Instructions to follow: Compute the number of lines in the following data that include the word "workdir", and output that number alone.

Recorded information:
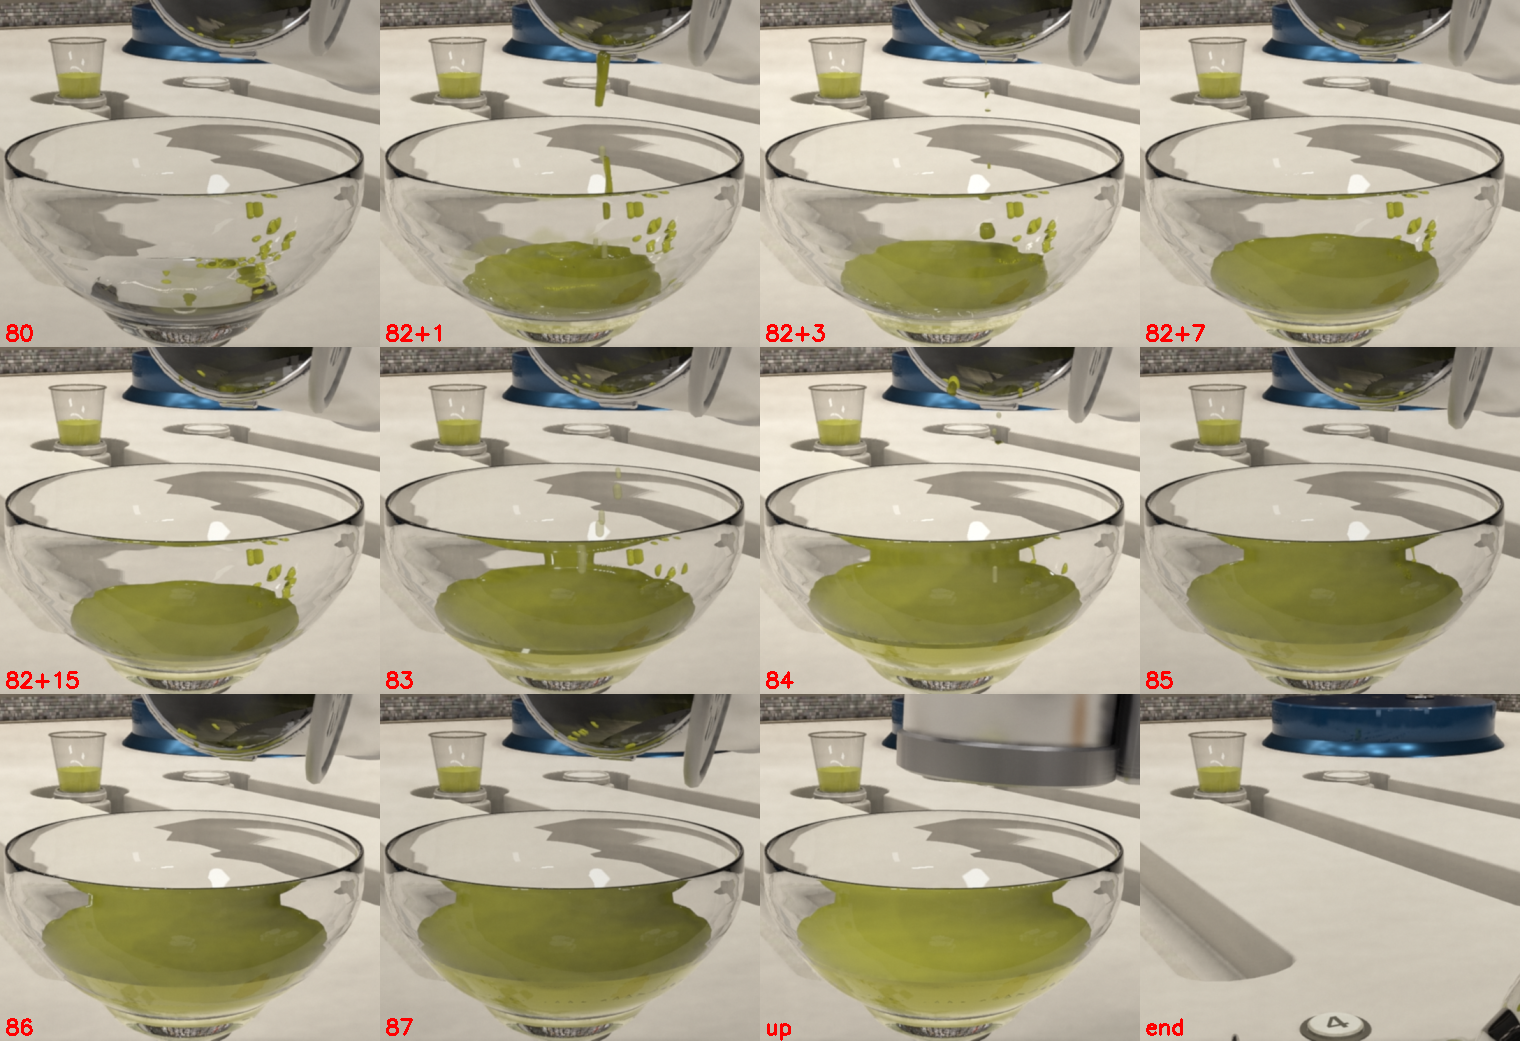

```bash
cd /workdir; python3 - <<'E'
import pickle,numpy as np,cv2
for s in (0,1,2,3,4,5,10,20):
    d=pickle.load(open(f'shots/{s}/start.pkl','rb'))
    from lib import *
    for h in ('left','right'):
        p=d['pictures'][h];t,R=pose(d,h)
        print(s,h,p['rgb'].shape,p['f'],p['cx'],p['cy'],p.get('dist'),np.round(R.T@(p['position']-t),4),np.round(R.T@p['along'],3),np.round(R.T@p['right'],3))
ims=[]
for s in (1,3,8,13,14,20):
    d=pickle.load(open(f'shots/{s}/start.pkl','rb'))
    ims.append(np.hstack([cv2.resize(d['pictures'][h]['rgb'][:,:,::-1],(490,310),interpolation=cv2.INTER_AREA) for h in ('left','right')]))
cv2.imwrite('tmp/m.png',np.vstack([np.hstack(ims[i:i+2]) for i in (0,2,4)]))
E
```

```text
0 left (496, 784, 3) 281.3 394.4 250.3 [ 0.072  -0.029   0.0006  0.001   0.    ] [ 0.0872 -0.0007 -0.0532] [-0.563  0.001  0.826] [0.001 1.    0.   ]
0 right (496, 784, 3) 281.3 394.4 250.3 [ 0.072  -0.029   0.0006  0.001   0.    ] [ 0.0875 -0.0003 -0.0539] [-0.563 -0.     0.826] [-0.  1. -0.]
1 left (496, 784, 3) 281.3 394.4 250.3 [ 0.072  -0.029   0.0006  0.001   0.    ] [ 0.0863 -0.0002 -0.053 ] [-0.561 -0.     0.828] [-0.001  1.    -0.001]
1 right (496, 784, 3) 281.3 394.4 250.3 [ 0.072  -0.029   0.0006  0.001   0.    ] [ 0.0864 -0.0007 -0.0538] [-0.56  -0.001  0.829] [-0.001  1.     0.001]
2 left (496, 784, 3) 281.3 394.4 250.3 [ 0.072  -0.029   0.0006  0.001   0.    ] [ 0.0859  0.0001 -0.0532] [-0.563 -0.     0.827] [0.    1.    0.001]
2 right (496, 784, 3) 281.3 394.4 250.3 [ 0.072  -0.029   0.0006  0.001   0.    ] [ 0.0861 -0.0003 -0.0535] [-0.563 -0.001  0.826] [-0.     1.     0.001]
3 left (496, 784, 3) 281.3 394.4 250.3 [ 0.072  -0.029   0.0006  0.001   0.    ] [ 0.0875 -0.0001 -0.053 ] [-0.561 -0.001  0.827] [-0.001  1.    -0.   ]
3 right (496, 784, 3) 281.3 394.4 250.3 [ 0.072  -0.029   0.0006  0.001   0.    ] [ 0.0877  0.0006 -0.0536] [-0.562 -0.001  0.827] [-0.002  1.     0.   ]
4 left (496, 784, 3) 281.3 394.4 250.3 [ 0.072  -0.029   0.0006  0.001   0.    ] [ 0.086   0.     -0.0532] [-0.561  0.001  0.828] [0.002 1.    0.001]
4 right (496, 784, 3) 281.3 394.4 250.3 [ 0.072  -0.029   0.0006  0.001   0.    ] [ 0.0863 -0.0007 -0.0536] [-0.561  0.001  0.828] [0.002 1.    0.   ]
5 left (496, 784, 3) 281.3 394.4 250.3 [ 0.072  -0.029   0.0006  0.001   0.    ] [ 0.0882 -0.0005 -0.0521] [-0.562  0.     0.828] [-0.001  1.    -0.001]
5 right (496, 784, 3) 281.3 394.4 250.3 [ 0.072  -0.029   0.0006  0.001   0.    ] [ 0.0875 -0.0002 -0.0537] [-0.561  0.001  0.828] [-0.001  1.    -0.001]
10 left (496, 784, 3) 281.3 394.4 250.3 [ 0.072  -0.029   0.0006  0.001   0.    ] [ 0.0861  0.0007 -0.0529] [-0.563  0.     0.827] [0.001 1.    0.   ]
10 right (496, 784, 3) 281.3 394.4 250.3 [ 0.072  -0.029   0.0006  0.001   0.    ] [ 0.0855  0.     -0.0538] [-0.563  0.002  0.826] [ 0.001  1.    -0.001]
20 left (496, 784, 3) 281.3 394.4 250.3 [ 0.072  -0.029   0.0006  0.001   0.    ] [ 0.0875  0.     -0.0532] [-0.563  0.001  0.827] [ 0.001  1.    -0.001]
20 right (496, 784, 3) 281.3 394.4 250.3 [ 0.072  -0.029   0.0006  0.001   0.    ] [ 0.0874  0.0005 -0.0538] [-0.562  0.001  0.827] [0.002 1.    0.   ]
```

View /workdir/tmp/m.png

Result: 2